What Parents Can Do

 

1.       Encourage your teen to investigate a variety of careers. Talk about work and your own job at the dinner table. Talk with friends and relatives about work when your children are present — but not complaints and gossip!!

2.       Stress to your teen that school is their work. Attendance is important. You don't take a day off from work just because you feel like it. The same goes for school.

3.       Explore with your teen (without being judgmental) his or her personal talents, strengths, likes and dislikes. Ask: What do you like to do?? What skills do you have? Do you like being around people? Do you prefer working outdoors or indoors? Do you like things neat and organized? Do you like to take things apart? Do you prefer school courses with a lot of "doing" or with a lot of reading? The more teens know about themselves, the easier it'll be for them to recognize the careers that suit them best.

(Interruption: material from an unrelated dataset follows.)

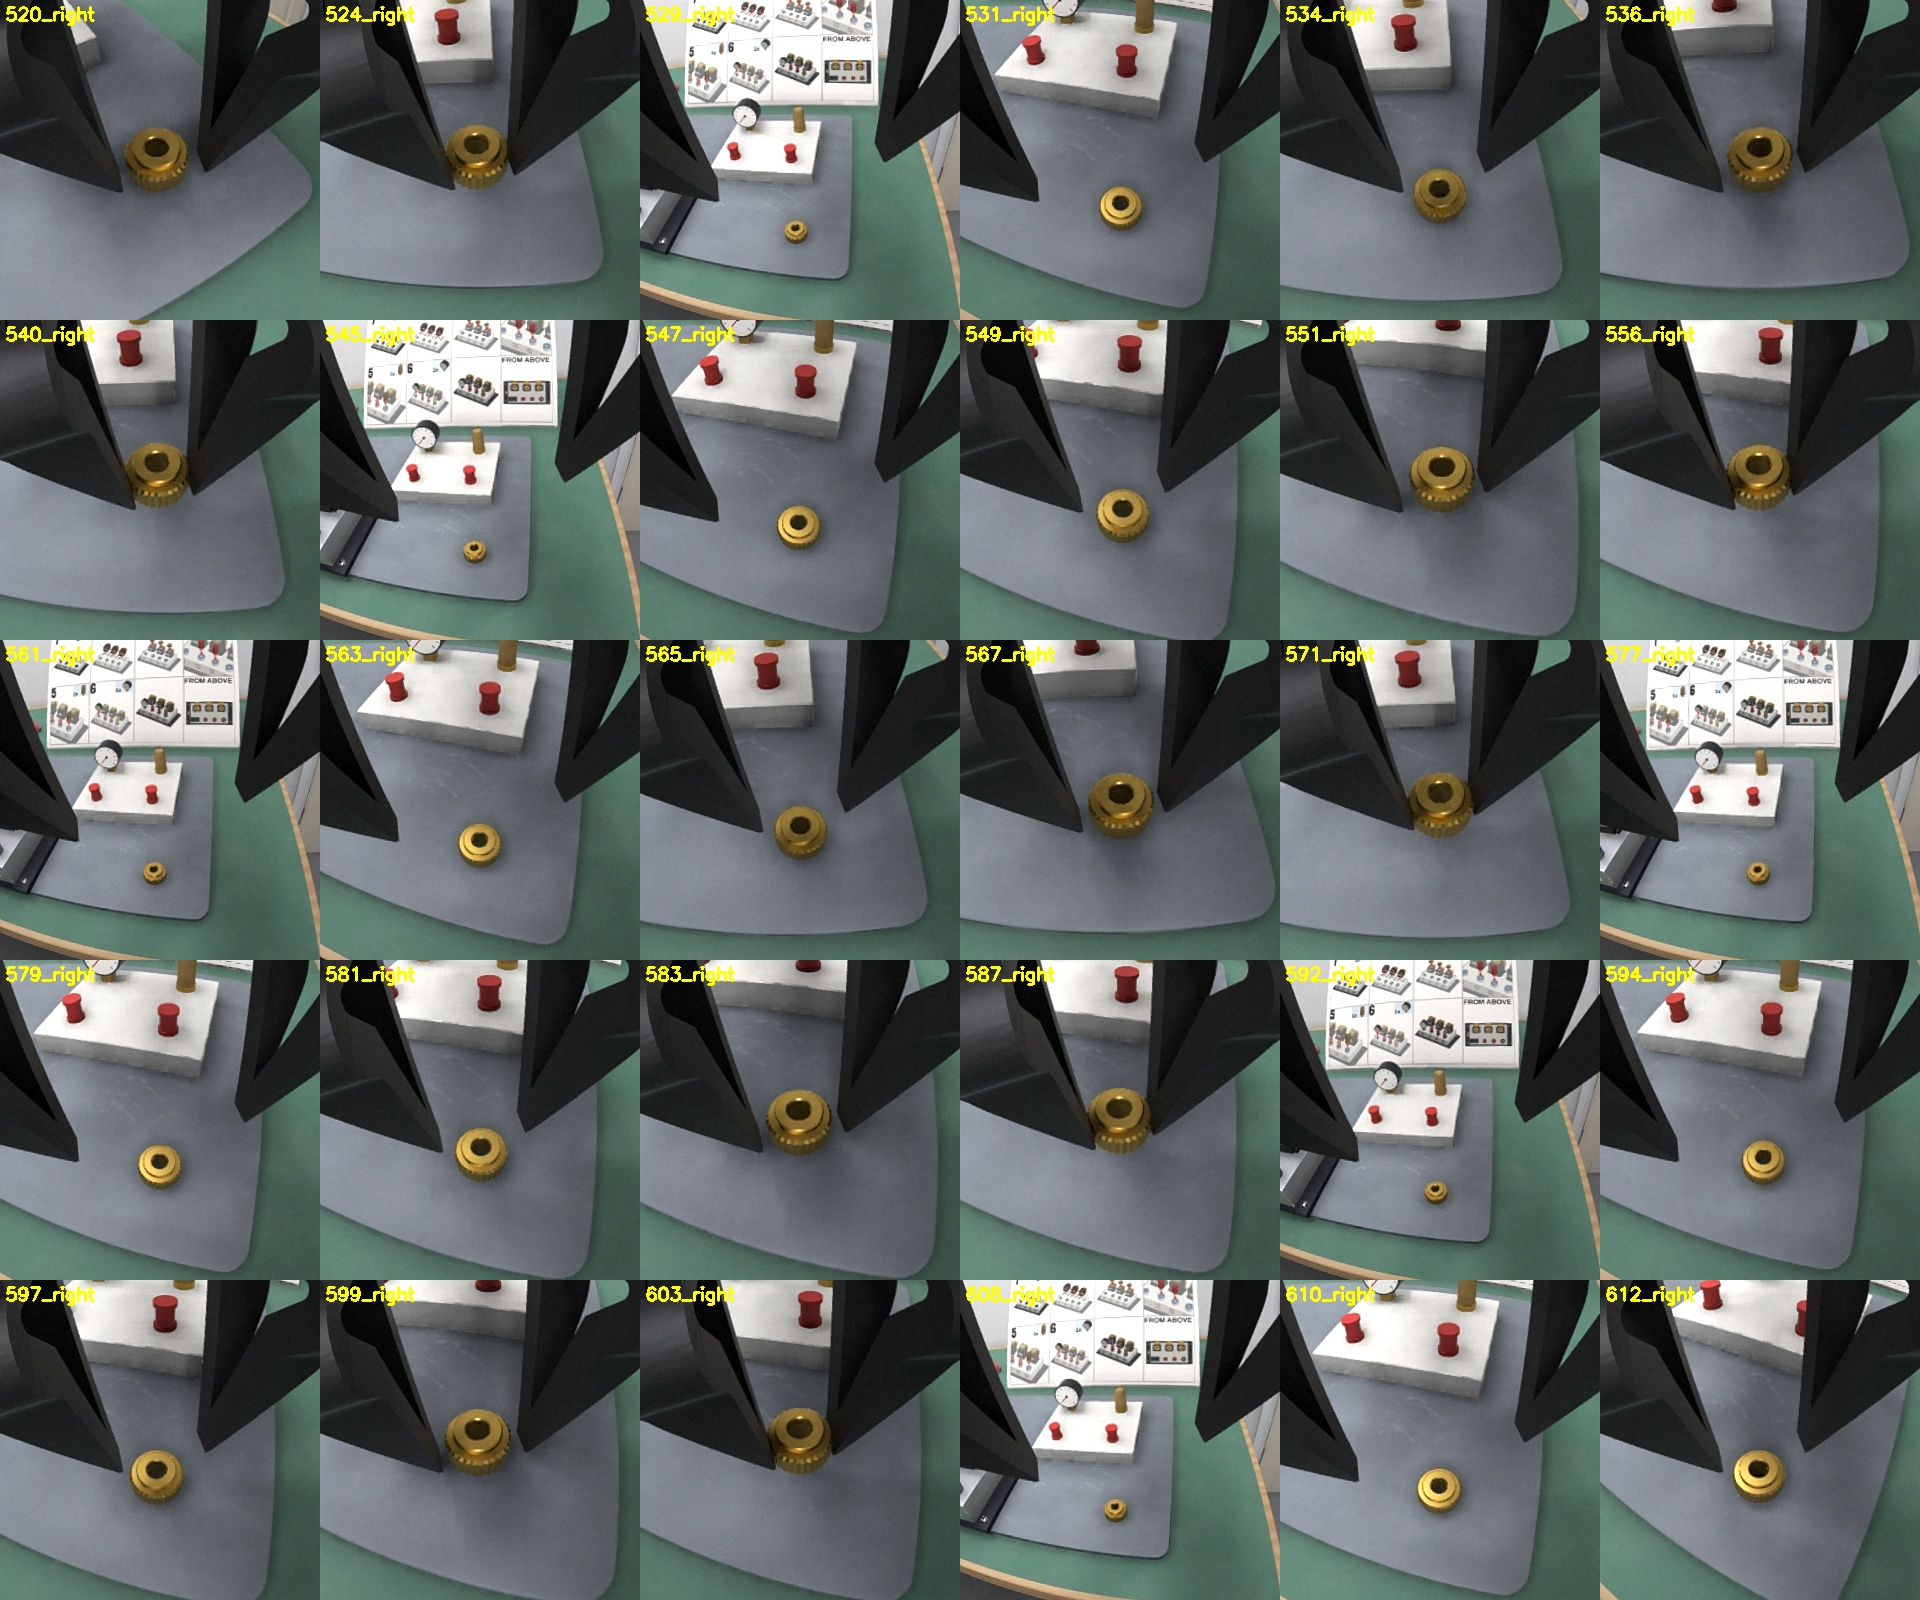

4.       Help your teen experience first hand as many different work situations as possible. Through school, your employer, friends, and relatives, get your teen to take advantage of both formal and informal work exposure programs. These include:

o        Job shadowing — going through a day or two of work watching someone do his or her job

o        Mentoring — being paired with a working adult for discussion of jobs and careers, likes and dislikes, to identify particular skills and knowledge an employee needs on the job.

o        Internships — a chance to work in a job with an employer for a few weeks or longer to learn more about a career field.

o        Youth apprenticeships — a work experience in a technical field that helps the apprentice begin to learn the skills required to carry out a specific job

o        Cooperative education — working at a job under the school's supervision while also going to school.

5.       Provide as many opportunities as you can for your son or daughter to learn technology. This knowledge is essential for success in the workplace. Encourage your teenager to sign up for a computer literacy course in school, at the "Y" or through a youth group.

6.       Go with your teen to career fairs in your area. Find out what career information is available through your school. Many schools maintain extensive career reference libraries, including computerized resources. See if your student's guidance counselor can give him or her a career interest test.

o        Finding a career focus has a big payoff

o        If your teen is doing well, a career focus can make selecting a college and choosing a major easier.

o        If your teen is struggling in school, a career focus can add purpose to his or her studies and give grades a lift.

7.       Talk to your teen about a career as a goal of education. It’s okay that teens usually don’t know what they want to do for the rest of their lives. What’s not okay is avoiding thinking about future career goals altogether. Preparing for a career is part of what education is about. Don’t let your son or daughter get short-changed.

8.       Guide your teenager toward acquiring skills. Every employment opportunity requires people to use both head and hand skills. Encourage your teen to take courses that give him or her the opportunity to apply skills — like keyboarding, automotive technology, accounting, graphic design, construction, journalism, marketing. These are equally important to both college-bound and non-college bound teens.

9.       Give your teen responsibility, the more the better. Begin with jobs around the house or for a neighbor or an older relative. Young people need to learn that we all have to carry our own weight — that we’re all important and that people rely on us to get things done.

10.  Suggest that your teen consider career opportunities that were once considered only for males or only for females. There are often excellent job opportunities for persons entering non-traditional career fields. It may take extra commitment to cross gender lines, but there are rewards.